Today I was staring at Origin wondering if I really wanted to play BF3 badly enough that I would actually support EA. So I said to myself I'll give them a test. Hopped on Live Chat to request something weird.
I explained to the Live Chat person named Valeria that I had purchased MoH long ago, but lost my discs in my storage unit when I moved. I was wondering if she could hook me up with a downloaded copy to replace the physical one. I explained that I did take the time to register it, and that she can check my stats on the Gun Club website.
Valeria asked me what my serial code was and I responded that I didn't have a clue as the Dvd case was in storage. She didn't promise me much, but offered to try to help. 2 minutes later I had MoH in my list of games. Can't beat that for customer service!
So in short I finally had a good experience with Origin. I wish my DLC for DA:Origins Ultimate Edition worked, but this kinda made up for it. Still wary of EA, but good customer service goes a long way to winning me over.
At least now I may be willing to give them a chance even though I still think that not every publisher needs proprietary software running on your system to play their games. But if they are willing to sell Indie and other publisher's games on their service then I would consider them to be another Steam / Direct2Drive / Impulse, etc. This last statement has yet to fully materialize, so I'm just watching to see what they do in the end.

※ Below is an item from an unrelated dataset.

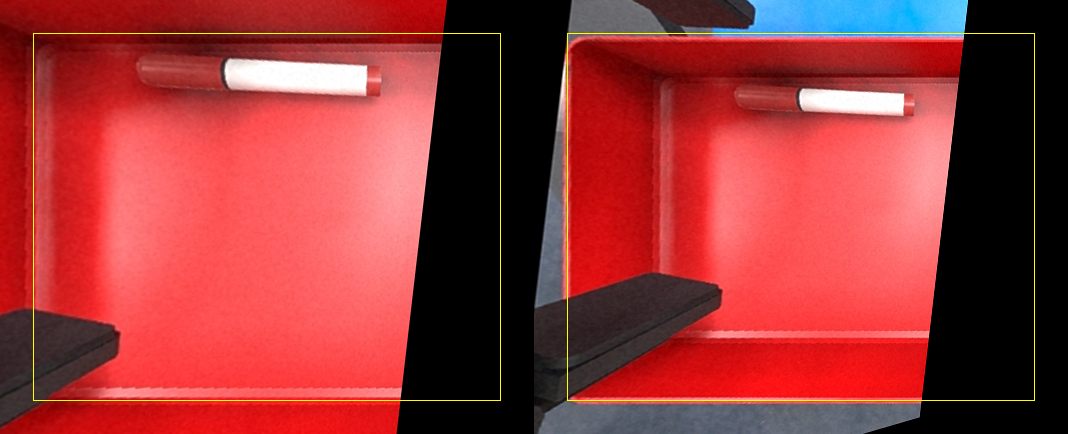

So with no proof that you bought the game in real life, you conned them into giving you something free....
yay for you..
You sure do have a big opinion on something you have never used. Do you tell people a ( insert random movie ) is good that you haven't seen it?
And the direction they are going is the same as steam. Probably should uninstall Steam too. Since you don't like that direction.
This is true, though nowhere in Steam's TOS or any legally binding document is that plan laid out. The only reference to it is a post on a Steam forum so they would be under no legal obligation to follow through and even if they do the promise would only apply to their games because unless there is a clause for it in the contract publishers signs they would have no legal right to modify games they don't own. In other words the promise is little more than PR crap.
I've never checked this, especially with my internet connection disconnected, but I'm pretty sure you can navigate to your Steam install folder and run your games locally from there.Valve lets you download the games and removes the steam based DRM on them, they said that in an official statement.